Thanks for the quick response and your time.
I may have confused the issue.
I want to dedicate a certain number of CPUs to the host, thereby
assuring CPUs are not over-provisioned to guests.
On 2/15/25 10:40, Antranig Vartanian wrote:
I think you can.
bhyve has an option named -p which maps the vcpu to the host cpu.
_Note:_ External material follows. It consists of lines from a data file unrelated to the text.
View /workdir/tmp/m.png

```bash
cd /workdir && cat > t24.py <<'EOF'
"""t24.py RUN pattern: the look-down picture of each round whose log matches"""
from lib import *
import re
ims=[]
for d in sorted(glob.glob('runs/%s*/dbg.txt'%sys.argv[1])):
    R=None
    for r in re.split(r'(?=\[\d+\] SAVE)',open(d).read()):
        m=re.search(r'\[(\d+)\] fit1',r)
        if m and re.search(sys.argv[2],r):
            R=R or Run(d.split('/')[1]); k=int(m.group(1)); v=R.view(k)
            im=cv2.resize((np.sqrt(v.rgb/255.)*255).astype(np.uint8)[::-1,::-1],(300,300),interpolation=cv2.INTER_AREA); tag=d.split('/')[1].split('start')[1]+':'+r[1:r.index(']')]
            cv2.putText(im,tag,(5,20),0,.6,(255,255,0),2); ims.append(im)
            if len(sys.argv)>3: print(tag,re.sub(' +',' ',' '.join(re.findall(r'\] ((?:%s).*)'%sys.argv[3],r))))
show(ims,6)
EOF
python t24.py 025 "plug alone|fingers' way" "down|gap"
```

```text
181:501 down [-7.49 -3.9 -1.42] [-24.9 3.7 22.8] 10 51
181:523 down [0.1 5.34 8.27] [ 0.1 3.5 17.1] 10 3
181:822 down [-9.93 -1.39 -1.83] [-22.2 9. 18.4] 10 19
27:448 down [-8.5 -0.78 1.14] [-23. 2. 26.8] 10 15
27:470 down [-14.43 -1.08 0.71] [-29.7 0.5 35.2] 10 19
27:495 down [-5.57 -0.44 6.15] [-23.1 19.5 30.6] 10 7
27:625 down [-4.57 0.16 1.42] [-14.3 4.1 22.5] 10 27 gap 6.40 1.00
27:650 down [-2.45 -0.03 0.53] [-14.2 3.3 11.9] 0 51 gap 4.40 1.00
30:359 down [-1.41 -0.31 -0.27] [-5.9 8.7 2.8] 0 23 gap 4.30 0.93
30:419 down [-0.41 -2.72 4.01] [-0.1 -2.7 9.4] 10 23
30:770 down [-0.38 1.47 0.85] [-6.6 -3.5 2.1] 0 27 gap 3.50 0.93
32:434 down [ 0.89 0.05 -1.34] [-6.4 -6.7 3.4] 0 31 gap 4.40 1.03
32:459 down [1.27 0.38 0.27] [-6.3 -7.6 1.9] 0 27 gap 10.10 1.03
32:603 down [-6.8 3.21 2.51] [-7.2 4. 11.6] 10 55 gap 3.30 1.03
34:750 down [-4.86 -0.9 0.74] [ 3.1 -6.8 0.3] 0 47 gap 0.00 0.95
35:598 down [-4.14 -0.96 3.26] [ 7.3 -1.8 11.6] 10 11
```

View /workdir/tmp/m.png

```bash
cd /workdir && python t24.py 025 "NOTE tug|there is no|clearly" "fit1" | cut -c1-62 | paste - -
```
In our
cluster we have the following in vm-bhyve’s config file:
bhyve_options="-p 0:28 -p 100:156 -p 1:29 -p 101:157 -p 2:30 -p 102:158 -p 3:31
-p 103:159 -p 4:32 -p 104:160 -p 5:33 -p 105:161 -p 6:34 -p 106:162 […] 197:253
-p 98:126 -p 198:254 -p 99:127 -p 199:255”
Now, to be fair I am matching a single vCPU to a host CPU (and then using the
cpuset subsystem to “Detach” that cpu from the host), but I don’t see a reason
why
you would not be able to match multiple vCPUs to a single host CPU. (someone
correct me if I'm wrong).
Hope this helps.
—
Antranig Vartanian
https://antranigv.am/
PGP Key ID: 0x2D59F21C
On 15 Feb 2025, at 7:34 PM, FreeBSD Louisville <[email protected]>
wrote:
It appears to me that a user could over-provision CPUs to guests, causing massive
slowdown of the system. Can I specify CPUs to be "locked" to the host? If I
have 16 processors available, could I start guests that want 32 CPUs?